— Николя Ле Флок, комиссар полиции Шатле. У меня к вам вполне определенный вопрос, связанный с расследованием, которое я веду.

Зябко поежившись, человечек плотнее запахнул плащ.

— Я вас слушаю. Речь идет о покупке или поставке масла и свечей? А, наверное, о качестве этих товаров? О! Мы знаем, с каким дымом и вонью горит масло, полученное путем вытапливания жира. Когда масло поступает к нам из салотопни с Лебяжьего острова, жалобы просто рекой текут! А еще жалуются на содержание светильников, на прочность веревок и шкивов. Представляете, некоторые используют их для совершения самоубийств, проще говоря, вешаются на фонарях, и веревки их выдерживают, сударь, выдерживают! А может, вы хотите пожаловаться на работу мальчишек — фонарщиков? Да, знаю, они, действительно, отвратительные малые. Быть может, вы составили несколько протоколов о нарушениях, о которых мы не знаем? Нарушены предписания магистрата? Наверняка. Какие-нибудь мошенники или либертены, эти вечные возмутители спокойствия, расколотили несколько фонарей, воспользовавшись карнавальной сутолокой?.. Или?.. Боюсь, я не смогу объяснить вам, почему они упорно бьют фонари. Должен ли я…

Любой ценой следовало заткнуть сей фонтан.

— Ничего подобного, сударь. Все гораздо серьезнее, и боюсь, даже серьезнее вашей работы, от которой мне пришлось вас оторвать.

— Праведное небо! Вы меня пугаете.
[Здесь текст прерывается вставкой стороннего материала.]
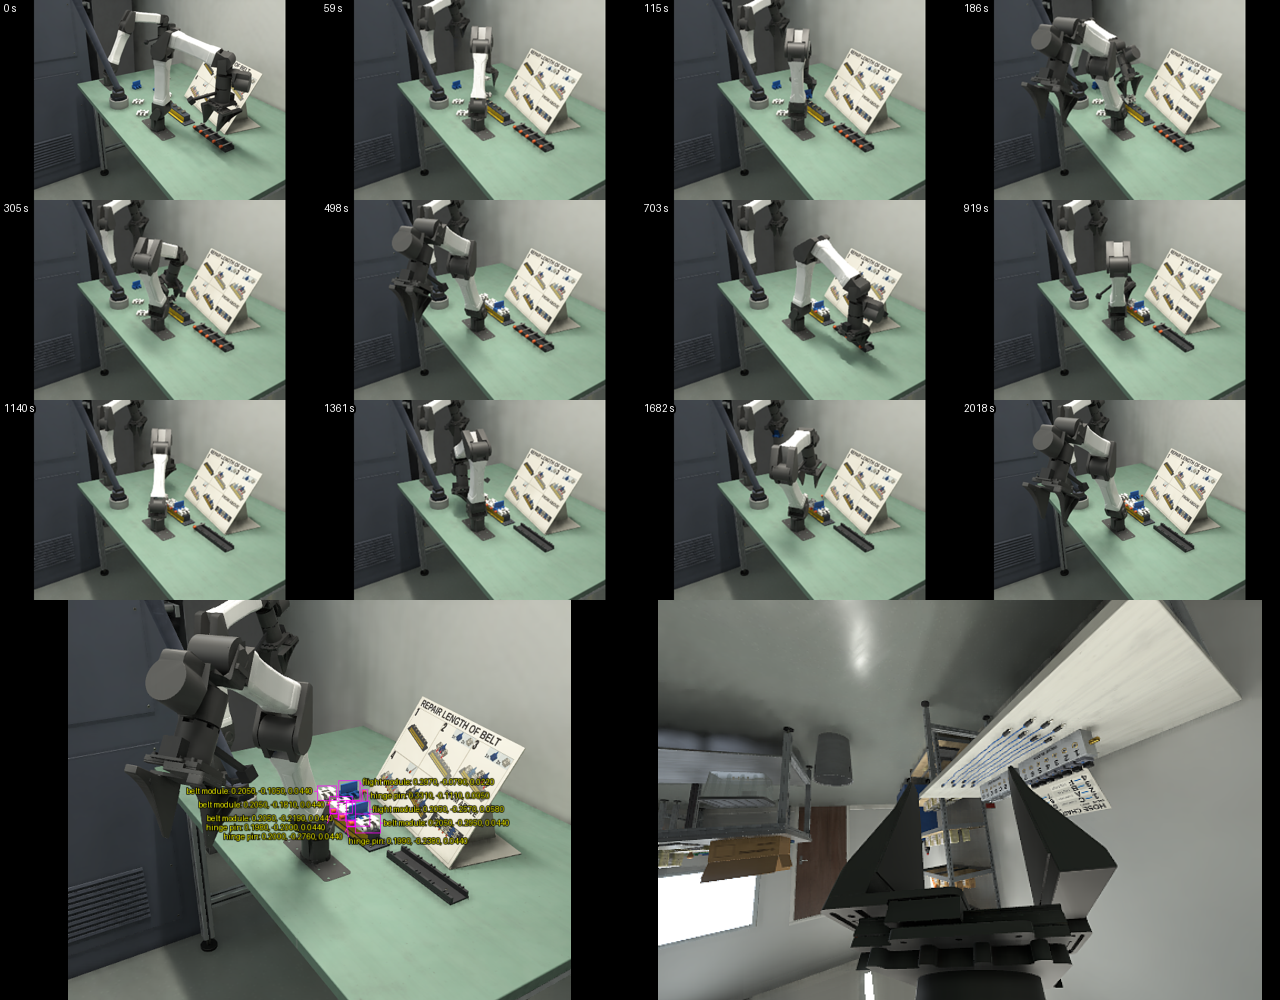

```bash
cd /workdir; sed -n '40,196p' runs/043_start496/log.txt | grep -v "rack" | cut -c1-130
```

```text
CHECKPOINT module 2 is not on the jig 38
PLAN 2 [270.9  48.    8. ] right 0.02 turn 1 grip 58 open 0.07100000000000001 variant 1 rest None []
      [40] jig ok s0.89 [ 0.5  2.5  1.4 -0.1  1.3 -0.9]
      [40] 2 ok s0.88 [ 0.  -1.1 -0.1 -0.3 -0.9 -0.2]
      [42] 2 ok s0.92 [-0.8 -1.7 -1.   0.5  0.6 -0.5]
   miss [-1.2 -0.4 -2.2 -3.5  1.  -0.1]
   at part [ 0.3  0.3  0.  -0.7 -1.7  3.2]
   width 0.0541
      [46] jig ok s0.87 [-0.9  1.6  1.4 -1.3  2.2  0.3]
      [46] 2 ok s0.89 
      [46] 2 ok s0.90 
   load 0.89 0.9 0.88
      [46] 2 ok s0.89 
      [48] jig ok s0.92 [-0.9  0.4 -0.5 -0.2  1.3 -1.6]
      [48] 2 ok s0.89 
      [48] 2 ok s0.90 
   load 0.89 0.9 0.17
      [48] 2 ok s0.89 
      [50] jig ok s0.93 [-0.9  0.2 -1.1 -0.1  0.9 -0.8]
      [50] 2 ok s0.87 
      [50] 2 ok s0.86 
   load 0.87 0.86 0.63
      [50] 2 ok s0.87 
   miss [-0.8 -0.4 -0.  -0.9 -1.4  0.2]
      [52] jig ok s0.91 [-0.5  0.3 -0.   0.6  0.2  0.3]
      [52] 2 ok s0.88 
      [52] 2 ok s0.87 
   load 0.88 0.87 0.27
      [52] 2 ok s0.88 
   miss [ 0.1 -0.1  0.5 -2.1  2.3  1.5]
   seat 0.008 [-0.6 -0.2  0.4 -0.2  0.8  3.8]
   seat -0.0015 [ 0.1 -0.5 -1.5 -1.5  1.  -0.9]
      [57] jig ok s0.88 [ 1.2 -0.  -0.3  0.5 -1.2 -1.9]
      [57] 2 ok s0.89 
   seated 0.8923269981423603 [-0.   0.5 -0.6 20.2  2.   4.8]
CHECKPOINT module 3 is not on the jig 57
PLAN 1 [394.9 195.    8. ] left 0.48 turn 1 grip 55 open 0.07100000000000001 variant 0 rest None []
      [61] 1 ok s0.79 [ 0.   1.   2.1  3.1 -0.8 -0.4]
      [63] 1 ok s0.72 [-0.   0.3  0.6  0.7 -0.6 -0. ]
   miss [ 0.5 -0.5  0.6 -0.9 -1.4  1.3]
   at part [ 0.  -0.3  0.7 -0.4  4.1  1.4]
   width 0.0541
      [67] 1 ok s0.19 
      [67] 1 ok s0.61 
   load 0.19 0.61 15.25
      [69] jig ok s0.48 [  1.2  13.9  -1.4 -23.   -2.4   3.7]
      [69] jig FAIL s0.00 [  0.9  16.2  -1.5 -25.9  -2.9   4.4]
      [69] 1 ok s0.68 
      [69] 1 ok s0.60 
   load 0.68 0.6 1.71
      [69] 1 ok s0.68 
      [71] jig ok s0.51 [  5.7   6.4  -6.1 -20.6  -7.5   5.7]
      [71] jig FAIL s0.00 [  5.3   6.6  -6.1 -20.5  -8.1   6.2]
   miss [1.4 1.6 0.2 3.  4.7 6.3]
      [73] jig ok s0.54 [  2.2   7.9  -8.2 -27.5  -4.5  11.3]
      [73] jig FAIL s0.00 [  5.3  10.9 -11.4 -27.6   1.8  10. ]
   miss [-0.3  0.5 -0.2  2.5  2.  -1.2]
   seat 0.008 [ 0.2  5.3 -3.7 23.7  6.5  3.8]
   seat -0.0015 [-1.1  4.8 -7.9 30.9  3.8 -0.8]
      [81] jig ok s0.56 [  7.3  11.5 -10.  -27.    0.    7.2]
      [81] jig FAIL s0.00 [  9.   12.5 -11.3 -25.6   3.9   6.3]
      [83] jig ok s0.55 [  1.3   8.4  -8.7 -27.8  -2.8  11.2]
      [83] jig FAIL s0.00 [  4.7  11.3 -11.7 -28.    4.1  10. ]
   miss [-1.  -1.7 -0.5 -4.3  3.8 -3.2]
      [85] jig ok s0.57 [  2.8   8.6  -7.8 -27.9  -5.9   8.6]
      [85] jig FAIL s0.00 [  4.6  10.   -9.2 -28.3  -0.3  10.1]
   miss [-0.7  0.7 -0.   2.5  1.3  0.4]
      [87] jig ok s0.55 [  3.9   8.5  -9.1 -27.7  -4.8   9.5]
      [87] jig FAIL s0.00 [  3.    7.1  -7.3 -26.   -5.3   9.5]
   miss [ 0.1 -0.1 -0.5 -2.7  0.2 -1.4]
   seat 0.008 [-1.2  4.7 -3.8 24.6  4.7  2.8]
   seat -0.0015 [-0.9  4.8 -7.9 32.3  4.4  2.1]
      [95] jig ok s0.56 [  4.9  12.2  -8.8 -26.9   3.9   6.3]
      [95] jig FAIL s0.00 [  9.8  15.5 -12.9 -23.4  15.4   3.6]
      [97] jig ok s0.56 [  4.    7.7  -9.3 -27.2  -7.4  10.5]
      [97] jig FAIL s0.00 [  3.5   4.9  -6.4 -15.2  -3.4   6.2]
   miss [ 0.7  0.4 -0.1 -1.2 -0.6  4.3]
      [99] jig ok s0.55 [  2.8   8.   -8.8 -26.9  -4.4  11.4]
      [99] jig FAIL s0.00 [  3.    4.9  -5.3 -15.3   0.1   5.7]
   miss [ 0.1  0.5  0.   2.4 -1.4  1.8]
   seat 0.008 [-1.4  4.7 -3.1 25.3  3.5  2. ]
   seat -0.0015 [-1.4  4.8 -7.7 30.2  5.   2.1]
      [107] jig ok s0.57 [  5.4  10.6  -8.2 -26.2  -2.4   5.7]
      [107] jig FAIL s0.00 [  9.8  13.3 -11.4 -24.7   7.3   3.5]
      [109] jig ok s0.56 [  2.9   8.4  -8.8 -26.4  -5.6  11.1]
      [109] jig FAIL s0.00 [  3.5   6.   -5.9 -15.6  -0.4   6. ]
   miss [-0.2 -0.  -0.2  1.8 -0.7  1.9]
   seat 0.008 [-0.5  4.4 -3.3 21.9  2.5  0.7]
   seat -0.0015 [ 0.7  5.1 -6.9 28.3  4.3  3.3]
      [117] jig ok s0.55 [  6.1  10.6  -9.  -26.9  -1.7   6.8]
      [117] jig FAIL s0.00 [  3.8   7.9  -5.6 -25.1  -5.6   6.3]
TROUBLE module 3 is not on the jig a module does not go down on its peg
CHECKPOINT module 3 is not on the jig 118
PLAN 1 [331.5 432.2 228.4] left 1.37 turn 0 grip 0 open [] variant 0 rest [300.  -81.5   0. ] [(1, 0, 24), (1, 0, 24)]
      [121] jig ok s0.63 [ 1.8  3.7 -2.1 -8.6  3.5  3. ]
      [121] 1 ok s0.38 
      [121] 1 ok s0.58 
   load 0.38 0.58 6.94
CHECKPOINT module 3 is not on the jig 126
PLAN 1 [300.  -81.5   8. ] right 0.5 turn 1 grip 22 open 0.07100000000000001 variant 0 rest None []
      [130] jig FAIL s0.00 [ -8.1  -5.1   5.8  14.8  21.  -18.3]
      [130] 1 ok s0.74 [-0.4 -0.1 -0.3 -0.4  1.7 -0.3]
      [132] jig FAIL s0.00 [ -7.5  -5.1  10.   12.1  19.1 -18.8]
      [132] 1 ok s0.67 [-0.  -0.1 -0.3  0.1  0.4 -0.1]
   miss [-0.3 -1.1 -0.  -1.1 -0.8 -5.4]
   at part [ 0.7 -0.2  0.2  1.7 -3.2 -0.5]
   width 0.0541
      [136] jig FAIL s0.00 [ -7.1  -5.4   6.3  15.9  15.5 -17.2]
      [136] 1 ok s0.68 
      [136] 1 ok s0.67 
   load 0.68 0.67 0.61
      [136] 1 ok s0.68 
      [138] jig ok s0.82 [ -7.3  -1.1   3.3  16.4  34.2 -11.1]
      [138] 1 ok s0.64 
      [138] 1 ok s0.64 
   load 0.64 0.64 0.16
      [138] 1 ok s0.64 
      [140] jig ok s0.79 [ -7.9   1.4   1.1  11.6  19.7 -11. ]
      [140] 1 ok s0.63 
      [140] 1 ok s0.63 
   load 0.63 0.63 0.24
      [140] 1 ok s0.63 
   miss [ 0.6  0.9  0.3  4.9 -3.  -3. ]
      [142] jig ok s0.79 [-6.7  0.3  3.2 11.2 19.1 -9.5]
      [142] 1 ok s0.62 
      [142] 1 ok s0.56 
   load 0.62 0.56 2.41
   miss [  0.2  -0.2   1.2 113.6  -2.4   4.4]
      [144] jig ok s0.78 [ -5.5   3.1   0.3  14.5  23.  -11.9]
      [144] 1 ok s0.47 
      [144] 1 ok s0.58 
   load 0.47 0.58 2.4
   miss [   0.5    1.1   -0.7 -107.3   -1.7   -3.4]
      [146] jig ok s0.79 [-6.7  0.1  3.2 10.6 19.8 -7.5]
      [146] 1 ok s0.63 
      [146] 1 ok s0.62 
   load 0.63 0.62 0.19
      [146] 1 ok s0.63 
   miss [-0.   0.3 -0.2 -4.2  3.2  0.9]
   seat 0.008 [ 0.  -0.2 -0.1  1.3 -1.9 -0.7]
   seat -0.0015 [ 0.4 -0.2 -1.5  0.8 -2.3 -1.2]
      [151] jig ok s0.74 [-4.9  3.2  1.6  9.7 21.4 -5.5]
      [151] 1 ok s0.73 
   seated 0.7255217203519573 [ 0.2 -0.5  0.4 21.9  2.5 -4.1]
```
О чем же может идти речь?

— О темноте.

— Ах, господин комиссар! Мы ненавидим темноту. Она наш враг!

— Хочу вам сказать, что вчера вечером, начиная с одиннадцати часов, несколько масляных фонарей на улице Сен-Жермен-л’Осеруа погасли, погрузив всю улицу во мрак.

— Вот, я же говорил: мрак! Сударь, это непостижимо!

Он озадаченно покачал головой, словно его охватило отчаяние.

— Стекла? Разбиты?

— Все.

— Сколько фонарей вышли из строя и не могут освещать улицу?

— Кажется, три.

Губы чиновника зашевелились. Затем он стал считать на пальцах.

— Иначе говоря, на двух отрезках. Расстояние между фонарями равно тридцати туазам, следовательно, шестьдесят туазов.[6] Фонари обязаны работать на протяжении всего года, за исключением полнолуния, но вчера ни о каком полнолунии речи не было. Будем молиться, чтобы причина этого нарушения заключалась не в нерегулярности обслуживания фонарей.

Повернувшись назад, он взял со стола списки.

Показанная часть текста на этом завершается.